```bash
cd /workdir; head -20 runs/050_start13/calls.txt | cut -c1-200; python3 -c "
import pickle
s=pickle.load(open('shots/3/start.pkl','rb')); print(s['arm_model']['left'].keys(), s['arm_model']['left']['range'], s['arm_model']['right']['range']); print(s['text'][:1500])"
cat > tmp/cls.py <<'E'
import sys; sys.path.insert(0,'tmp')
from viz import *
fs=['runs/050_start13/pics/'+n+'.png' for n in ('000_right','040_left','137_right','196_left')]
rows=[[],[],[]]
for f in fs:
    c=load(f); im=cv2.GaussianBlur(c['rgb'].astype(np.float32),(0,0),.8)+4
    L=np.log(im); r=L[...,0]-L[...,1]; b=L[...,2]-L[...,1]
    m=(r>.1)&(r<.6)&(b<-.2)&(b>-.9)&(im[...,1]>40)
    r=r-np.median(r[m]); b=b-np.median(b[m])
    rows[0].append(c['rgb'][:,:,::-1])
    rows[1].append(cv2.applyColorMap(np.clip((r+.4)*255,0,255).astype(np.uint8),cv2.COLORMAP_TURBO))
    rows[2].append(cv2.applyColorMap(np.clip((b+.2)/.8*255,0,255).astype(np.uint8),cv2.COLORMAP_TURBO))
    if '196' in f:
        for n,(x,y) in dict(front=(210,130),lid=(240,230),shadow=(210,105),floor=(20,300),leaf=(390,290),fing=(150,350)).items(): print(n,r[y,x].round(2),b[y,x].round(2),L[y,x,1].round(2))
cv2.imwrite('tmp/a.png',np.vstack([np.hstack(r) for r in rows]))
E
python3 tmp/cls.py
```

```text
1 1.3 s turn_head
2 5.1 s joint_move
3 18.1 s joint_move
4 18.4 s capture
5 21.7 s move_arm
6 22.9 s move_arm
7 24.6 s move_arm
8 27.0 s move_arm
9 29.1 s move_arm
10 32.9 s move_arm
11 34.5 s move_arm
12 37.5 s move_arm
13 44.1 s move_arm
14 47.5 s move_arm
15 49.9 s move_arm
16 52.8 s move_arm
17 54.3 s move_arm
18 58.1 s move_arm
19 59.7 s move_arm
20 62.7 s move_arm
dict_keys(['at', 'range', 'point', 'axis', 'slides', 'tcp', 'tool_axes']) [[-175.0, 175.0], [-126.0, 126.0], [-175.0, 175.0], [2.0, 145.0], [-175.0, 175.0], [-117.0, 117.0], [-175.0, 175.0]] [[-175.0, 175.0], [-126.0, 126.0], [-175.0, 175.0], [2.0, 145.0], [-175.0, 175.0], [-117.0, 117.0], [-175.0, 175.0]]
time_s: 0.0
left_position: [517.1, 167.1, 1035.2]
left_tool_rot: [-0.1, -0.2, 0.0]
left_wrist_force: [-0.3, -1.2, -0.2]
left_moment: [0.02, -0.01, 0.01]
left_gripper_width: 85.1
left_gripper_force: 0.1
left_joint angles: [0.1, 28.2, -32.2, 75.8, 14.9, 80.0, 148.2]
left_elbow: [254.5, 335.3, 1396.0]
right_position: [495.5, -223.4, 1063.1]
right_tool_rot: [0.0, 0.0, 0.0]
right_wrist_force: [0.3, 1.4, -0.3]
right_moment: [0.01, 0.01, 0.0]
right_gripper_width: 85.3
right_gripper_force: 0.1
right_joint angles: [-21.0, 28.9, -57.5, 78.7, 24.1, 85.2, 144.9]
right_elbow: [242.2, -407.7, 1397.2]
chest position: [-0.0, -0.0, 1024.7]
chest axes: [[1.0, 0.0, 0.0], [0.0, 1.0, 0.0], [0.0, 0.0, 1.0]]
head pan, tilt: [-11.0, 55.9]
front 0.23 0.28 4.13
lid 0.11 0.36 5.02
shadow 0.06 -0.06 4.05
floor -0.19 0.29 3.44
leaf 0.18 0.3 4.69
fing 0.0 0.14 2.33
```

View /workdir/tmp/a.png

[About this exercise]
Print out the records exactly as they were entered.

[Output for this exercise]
```bash
cd /workdir; head -20 runs/050_start13/calls.txt | cut -c1-200; python3 -c "
import pickle
s=pickle.load(open('shots/3/start.pkl','rb')); print(s['arm_model']['left'].keys(), s['arm_model']['left']['range'], s['arm_model']['right']['range']); print(s['text'][:1500])"
cat > tmp/cls.py <<'E'
import sys; sys.path.insert(0,'tmp')
from viz import *
fs=['runs/050_start13/pics/'+n+'.png' for n in ('000_right','040_left','137_right','196_left')]
rows=[[],[],[]]
for f in fs:
    c=load(f); im=cv2.GaussianBlur(c['rgb'].astype(np.float32),(0,0),.8)+4
    L=np.log(im); r=L[...,0]-L[...,1]; b=L[...,2]-L[...,1]
    m=(r>.1)&(r<.6)&(b<-.2)&(b>-.9)&(im[...,1]>40)
    r=r-np.median(r[m]); b=b-np.median(b[m])
    rows[0].append(c['rgb'][:,:,::-1])
    rows[1].append(cv2.applyColorMap(np.clip((r+.4)*255,0,255).astype(np.uint8),cv2.COLORMAP_TURBO))
    rows[2].append(cv2.applyColorMap(np.clip((b+.2)/.8*255,0,255).astype(np.uint8),cv2.COLORMAP_TURBO))
    if '196' in f:
        for n,(x,y) in dict(front=(210,130),lid=(240,230),shadow=(210,105),floor=(20,300),leaf=(390,290),fing=(150,350)).items(): print(n,r[y,x].round(2),b[y,x].round(2),L[y,x,1].round(2))
cv2.imwrite('tmp/a.png',np.vstack([np.hstack(r) for r in rows]))
E
python3 tmp/cls.py
```

```text
1 1.3 s turn_head
2 5.1 s joint_move
3 18.1 s joint_move
4 18.4 s capture
5 21.7 s move_arm
6 22.9 s move_arm
7 24.6 s move_arm
8 27.0 s move_arm
9 29.1 s move_arm
10 32.9 s move_arm
11 34.5 s move_arm
12 37.5 s move_arm
13 44.1 s move_arm
14 47.5 s move_arm
15 49.9 s move_arm
16 52.8 s move_arm
17 54.3 s move_arm
18 58.1 s move_arm
19 59.7 s move_arm
20 62.7 s move_arm
dict_keys(['at', 'range', 'point', 'axis', 'slides', 'tcp', 'tool_axes']) [[-175.0, 175.0], [-126.0, 126.0], [-175.0, 175.0], [2.0, 145.0], [-175.0, 175.0], [-117.0, 117.0], [-175.0, 175.0]] [[-175.0, 175.0], [-126.0, 126.0], [-175.0, 175.0], [2.0, 145.0], [-175.0, 175.0], [-117.0, 117.0], [-175.0, 175.0]]
time_s: 0.0
left_position: [517.1, 167.1, 1035.2]
left_tool_rot: [-0.1, -0.2, 0.0]
left_wrist_force: [-0.3, -1.2, -0.2]
left_moment: [0.02, -0.01, 0.01]
left_gripper_width: 85.1
left_gripper_force: 0.1
left_joint angles: [0.1, 28.2, -32.2, 75.8, 14.9, 80.0, 148.2]
left_elbow: [254.5, 335.3, 1396.0]
right_position: [495.5, -223.4, 1063.1]
right_tool_rot: [0.0, 0.0, 0.0]
right_wrist_force: [0.3, 1.4, -0.3]
right_moment: [0.01, 0.01, 0.0]
right_gripper_width: 85.3
right_gripper_force: 0.1
right_joint angles: [-21.0, 28.9, -57.5, 78.7, 24.1, 85.2, 144.9]
right_elbow: [242.2, -407.7, 1397.2]
chest position: [-0.0, -0.0, 1024.7]
chest axes: [[1.0, 0.0, 0.0], [0.0, 1.0, 0.0], [0.0, 0.0, 1.0]]
head pan, tilt: [-11.0, 55.9]
front 0.23 0.28 4.13
lid 0.11 0.36 5.02
shadow 0.06 -0.06 4.05
floor -0.19 0.29 3.44
leaf 0.18 0.3 4.69
fing 0.0 0.14 2.33
```

View /workdir/tmp/a.png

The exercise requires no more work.